If your business has stalled or is failing, your health is declining or your relationships are unfulfilling, you can use your awareness of these situations to face the reality your resistance to change diminishes your happiness and success more and more each day.
A primary reason many people resist change is because they must change themselves. Others resist change because they focus on how hard they believe the change will be, the possible negative outcomes and fear of the unknown. Moreover, we can become comfortable with the status quo, even if it doesn’t produce happiness and success.
In focusing on the difficulties of change rather than the benefits, we prevent ourselves from exploring opportunities and taking action. Basically, we avoid change because we only focus on what we perceive as the downside.
We must embrace a more balanced perspective of change to experience increased happiness and success both personally and professionally.
Change is a reality in business, whether we want it or not. Business environments change. Economies change. Team dynamics change. Technology changes rapidly.

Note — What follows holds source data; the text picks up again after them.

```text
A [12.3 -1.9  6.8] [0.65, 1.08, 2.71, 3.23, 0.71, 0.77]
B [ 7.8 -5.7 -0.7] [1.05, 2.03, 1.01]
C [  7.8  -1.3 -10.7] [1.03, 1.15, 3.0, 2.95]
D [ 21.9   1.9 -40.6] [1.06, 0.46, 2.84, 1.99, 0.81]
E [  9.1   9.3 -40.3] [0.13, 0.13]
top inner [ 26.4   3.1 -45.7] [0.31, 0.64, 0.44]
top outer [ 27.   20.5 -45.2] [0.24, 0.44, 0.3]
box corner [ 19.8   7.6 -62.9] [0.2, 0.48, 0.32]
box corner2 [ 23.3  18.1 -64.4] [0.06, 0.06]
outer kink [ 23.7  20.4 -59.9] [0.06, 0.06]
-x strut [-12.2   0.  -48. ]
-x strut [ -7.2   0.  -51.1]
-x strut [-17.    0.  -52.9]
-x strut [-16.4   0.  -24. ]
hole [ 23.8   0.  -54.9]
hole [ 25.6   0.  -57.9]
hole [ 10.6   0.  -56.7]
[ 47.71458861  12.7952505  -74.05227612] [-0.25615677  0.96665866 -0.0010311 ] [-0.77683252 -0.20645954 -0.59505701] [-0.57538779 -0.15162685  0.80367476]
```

Life in general is about change. If we habitually resist change, we limit the potential of all that’s available to us personally and professionally.
Honest self-appraisal is essential in making a change. As you become conscious of the negative feelings and undesirable results of your choice to resist change, you can use that discomfort to propel yourself forward. Most of us reach a point where we “can’t take it anymore.” Getting really honest with yourself will help you reach this threshold sooner, saving precious time and resources in creating a reality you do find pleasing and rewarding.
If, during your honest self-appraisal, you find you’re not pleased with the way things are going in your business or life, change how you perceive change. You’ll better position yourself to take actions to improve your situation and enhance your feelings of happiness and success.
In my coaching and consulting work, I show people how their thought and behavior patterns work against what they want — how they’re actually working against themselves and the happiness and success they desire. We then develop new thoughts and behaviors that allow them to change their realities in positive ways. We focus on the reasons for making changes, the process of change and the benefits for doing so.
One example of this would be to let go a team member who possesses the skills to do the job, but whose attitude and behavior damages corporate culture, customer relations and the bottom line. If you walk into your business and feel an aversion to certain team members because of their negativity, then a change of some sort is in order. This situation is common in the business world, and it becomes more damaging the longer it’s allowed to continue.
Business owners and managers typically avoid personnel changes because of the time, effort and money involved in hiring and training a new person. They’re reluctant to face the tough talk or confrontation that can accompany letting someone go. They fear retribution, unemployment claims and being bad mouthed.
As you turn your attention from what at first appears to be the overwhelming effort involved in making changes and focus instead on the benefits, you’ll take on change with an energy that makes the process seem a lot less daunting. In other words, a major barrier to change is eliminated when you focus on how it will improve you and the situation.
Change is much easier when we choose to see it in a positive light. As we embrace change, we alter our perception of it from a bad thing to a positive thing filled with potentiality and opportunity.
Human beings are amazing, and they can accomplish great feats once they open their minds to possibility and then take action.